What this post is going to do is take the question seriously. That means looking at the best answers Christian thinkers have developed over two thousand years. It means naming where those answers help and where they don’t reach. And it means pointing to the one response to suffering that is not a philosophical argument — because in the end, the Christian answer to suffering is not primarily an explanation. It’s a person.

Why the Question Hits So Hard

The problem of suffering is not just an intellectual puzzle. It’s a test of something deeper.

When a man encounters suffering — his own or someone else’s — something in him demands that it mean something. Not just that it be explained, but that it matter, that there be some account of it that holds. The fact that we demand this is itself significant. A universe that is purely physical, governed only by blind processes, does not produce that demand — it produces organisms that feel pain and try to avoid it. The demand for meaning is something more.

Philosophers distinguish between two versions of the problem:

  • The logical problem: God and suffering are logically incompatible — they cannot both exist. If God is all-powerful, all-knowing, and all-good, then suffering’s existence proves he doesn’t. This version of the problem has largely been conceded even by leading atheist philosophers. Alvin Plantinga’s free will defense demonstrated that there is no logical contradiction between God’s existence and the existence of evil, because a world with genuine freedom may necessarily include the possibility of suffering.
  • The evidential problem: Even if God and suffering are not logically incompatible, the sheer amount and distribution of suffering in the world makes it unlikely that a good God exists. Why so much? Why childhood cancer? Why genocide? Why do the good die young and the wicked prosper? This version is harder, and more honest theistic thinkers don’t dismiss it easily.

Both deserve serious engagement. Let’s look at the main responses — and then at what lies underneath them all.

What Doesn’t Help: Answers That Are Worse Than Silence

  • “Everything happens for a reason.” This is usually meant kindly and is sometimes true — but as a blanket statement it is not biblical and not honest. The book of Job directly contradicts it. Job suffers not because of anything he did or anything God needed him to learn, but as part of a cosmic drama Job doesn’t know exists. Sometimes things happen and the reason is not available to the person suffering. Telling a man otherwise when he is in it is a disservice.
  • “God needed another angel” / “They’re in a better place now.” Well-intentioned. But “God needed another angel” is not Christian theology — people do not become angels at death — and while Christians do believe in life after death, turning the fact of death into a comfort before a person has processed the loss is a way of avoiding the loss rather than sitting in it.
  • “Your faith isn’t strong enough.” This is arguably the cruelest response. It turns suffering into evidence of personal failure and places the burden on the person already under weight. Jesus never said this to the people he encountered in their pain. The disciples asked whether a man’s blindness was caused by his sin or his parents’ sin. Jesus said neither (John 9:3).
  • “God is teaching you something.” Sometimes this is true. The Bible does speak of suffering producing perseverance and character (Romans 5:3–4). But offered too quickly, before the wound is even acknowledged, this turns God into a cosmic teacher whose curriculum requires a child’s death. It may be part of the picture; it is not the whole picture and it is rarely helpful as an opening line.
  • “Just trust God.” True as a destination. Useless as an answer to a specific question about specific pain. The Psalms don’t do this. Job doesn’t do this. Lamentations doesn’t do this. The Bible is full of people who push back hard on God before they arrive at trust — and God doesn’t rebuke them for the pushing. He engages it.

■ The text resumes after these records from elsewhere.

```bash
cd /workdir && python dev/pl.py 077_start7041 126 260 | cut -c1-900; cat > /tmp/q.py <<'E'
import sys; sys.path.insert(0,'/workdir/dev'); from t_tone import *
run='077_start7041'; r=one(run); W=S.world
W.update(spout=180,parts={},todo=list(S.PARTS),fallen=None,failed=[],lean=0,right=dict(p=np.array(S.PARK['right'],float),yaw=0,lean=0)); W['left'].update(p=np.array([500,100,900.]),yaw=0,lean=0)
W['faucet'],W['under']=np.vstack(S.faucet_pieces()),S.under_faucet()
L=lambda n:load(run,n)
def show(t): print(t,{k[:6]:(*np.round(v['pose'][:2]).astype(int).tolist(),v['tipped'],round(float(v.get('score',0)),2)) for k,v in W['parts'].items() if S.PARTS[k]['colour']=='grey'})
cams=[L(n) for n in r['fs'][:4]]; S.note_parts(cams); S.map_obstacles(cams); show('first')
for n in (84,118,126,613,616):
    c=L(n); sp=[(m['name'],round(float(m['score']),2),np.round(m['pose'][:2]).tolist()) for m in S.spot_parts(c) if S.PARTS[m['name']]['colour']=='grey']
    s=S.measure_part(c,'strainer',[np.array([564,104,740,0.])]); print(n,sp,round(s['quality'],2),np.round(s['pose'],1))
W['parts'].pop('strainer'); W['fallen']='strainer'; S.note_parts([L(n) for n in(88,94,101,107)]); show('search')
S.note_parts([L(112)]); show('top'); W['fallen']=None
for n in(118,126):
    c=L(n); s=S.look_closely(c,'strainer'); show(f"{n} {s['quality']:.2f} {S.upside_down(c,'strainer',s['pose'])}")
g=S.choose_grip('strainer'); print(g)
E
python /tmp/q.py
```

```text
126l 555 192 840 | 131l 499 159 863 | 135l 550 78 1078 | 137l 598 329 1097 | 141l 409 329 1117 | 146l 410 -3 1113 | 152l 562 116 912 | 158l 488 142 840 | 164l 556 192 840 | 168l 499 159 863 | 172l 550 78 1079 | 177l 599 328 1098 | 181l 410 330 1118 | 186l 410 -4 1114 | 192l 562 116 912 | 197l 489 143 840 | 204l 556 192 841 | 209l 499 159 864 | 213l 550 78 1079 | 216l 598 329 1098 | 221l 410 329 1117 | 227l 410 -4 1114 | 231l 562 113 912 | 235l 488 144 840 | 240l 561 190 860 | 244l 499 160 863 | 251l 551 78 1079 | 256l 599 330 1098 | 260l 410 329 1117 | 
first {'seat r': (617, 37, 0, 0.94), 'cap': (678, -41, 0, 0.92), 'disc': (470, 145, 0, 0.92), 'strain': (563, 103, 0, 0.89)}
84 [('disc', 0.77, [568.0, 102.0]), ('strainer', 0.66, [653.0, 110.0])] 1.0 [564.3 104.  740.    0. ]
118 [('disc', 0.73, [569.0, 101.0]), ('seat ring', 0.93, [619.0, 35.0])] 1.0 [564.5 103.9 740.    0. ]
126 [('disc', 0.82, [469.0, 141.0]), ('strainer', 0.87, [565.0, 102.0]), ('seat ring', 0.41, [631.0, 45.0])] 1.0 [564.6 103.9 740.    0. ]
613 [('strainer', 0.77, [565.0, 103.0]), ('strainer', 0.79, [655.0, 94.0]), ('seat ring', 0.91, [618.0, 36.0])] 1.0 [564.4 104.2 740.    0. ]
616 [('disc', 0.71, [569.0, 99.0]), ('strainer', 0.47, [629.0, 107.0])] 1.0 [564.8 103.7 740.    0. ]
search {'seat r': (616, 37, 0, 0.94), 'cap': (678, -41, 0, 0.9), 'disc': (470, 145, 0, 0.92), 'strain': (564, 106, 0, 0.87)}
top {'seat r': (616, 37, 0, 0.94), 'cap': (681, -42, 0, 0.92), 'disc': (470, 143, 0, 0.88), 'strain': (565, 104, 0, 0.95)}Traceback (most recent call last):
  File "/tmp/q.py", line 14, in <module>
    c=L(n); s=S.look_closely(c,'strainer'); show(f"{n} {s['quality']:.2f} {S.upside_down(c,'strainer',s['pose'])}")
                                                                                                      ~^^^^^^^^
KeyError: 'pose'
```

Six Serious Responses the Christian Tradition Offers

Response 1 The Free Will Defense: Genuine Love Requires Genuine Choice

The most developed philosophical response to the problem of evil: God created human beings with genuine freedom — the real capacity to choose good or evil, love or indifference. A world with genuine freedom is necessarily a world in which the freedom can be used badly. God could have created beings who always choose good, but they would not be choosing — they would be performing. And a being that is programmed to love does not love.

This accounts for what philosophers call moral evil — suffering caused by human choices: violence, betrayal, cruelty, war, the specific wickedness one person chooses to inflict on another. It does not directly account for natural evil — earthquakes, cancer, hurricanes — though some theologians extend the free will defense to include the corrupted nature of creation that resulted from the fall of humanity (Romans 8:20–22).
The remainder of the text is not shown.